Previous research suggested that state-of-the-art AIs could draw logical inferences about the world with up to roughly 90 percent accuracy, suggesting they were making progress at achieving common sense. However, when Ren and his colleagues tested these models, they found even the best AI could generate logically coherent sentences with slightly less than 32 percent accuracy. When it comes to developing common sense, "one thing we care a lot [about] these days in the AI community is employing more comprehensive checklists to look at the behavior of models on multiple dimensions," he says.
7) Math
Chris Philpot
Although conventional computers are good at crunching numbers, AIs "are surprisingly not good at mathematics at all," Berkeley's Hendrycks says. "You might have the latest and greatest models that take hundreds of GPUs to train, and they're still just not as reliable as a pocket calculator."
For example, Hendrycks and his colleagues trained an AI on hundreds of thousands of math problems with step-by-step solutions.

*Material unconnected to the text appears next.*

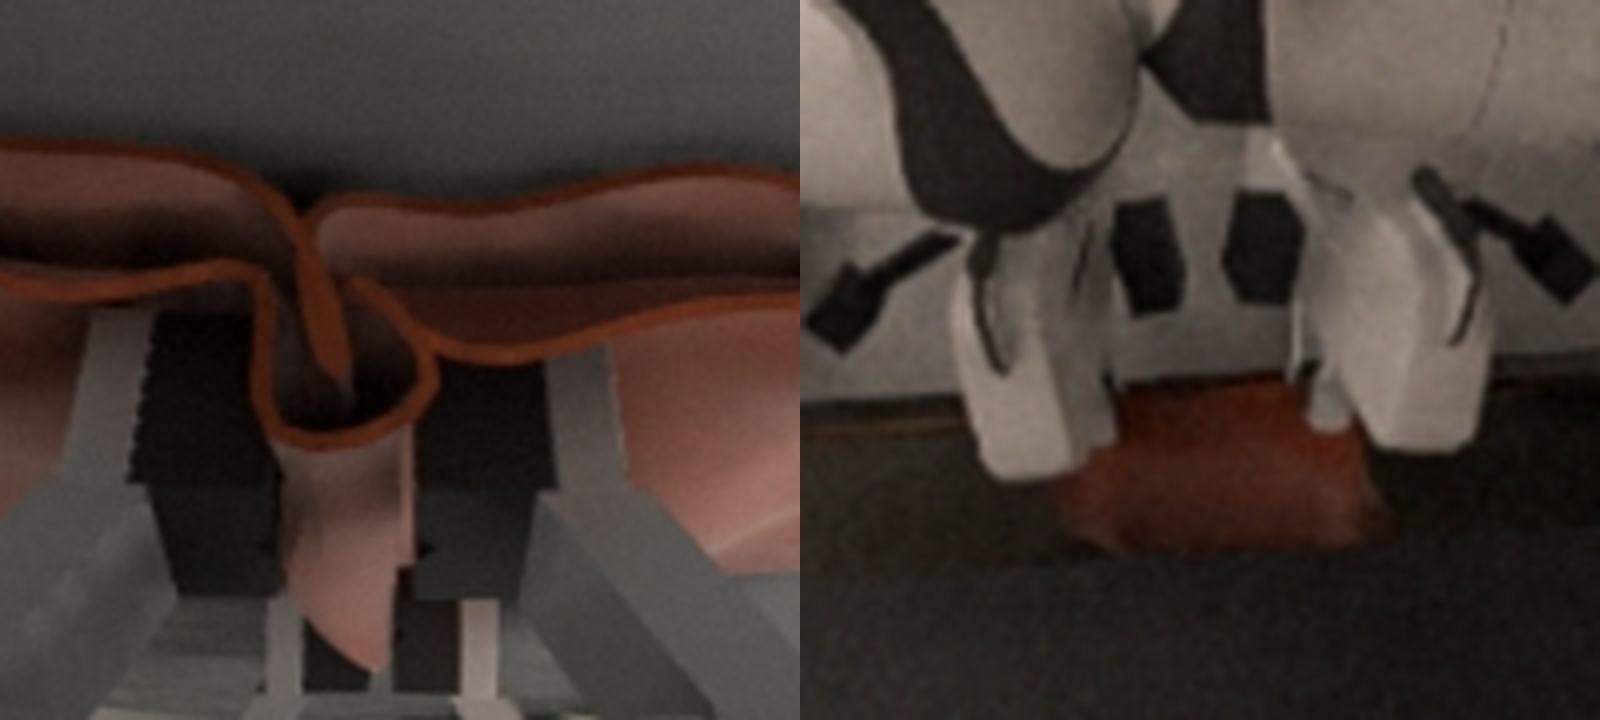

However, when tested on 12,500 problems from high school math competitions, "it only got something like 5 percent accuracy," he says. In comparison, a three-time International Mathematical Olympiad gold medalist attained 90 percent success on such problems "without a calculator," he adds.
Neural networks nowadays can learn to solve nearly every kind of problem "if you just give it enough data and enough resources, but not math," Hendrycks says. Many problems in science require a lot of math, so this current weakness of AI can limit its application in scientific research, he notes.
It remains uncertain why AI is currently bad at math. One possibility is that neural networks attack problems in a highly parallel manner like human brains, whereas math problems typically require a long series of steps to solve, so maybe the way AIs process data is not as suitable for such tasks, "in the same way that humans generally can't do huge calculations in their head," Hendrycks says. However, AI's poor performance on math "is still a niche topic: There hasn't been much traction on the problem," he adds.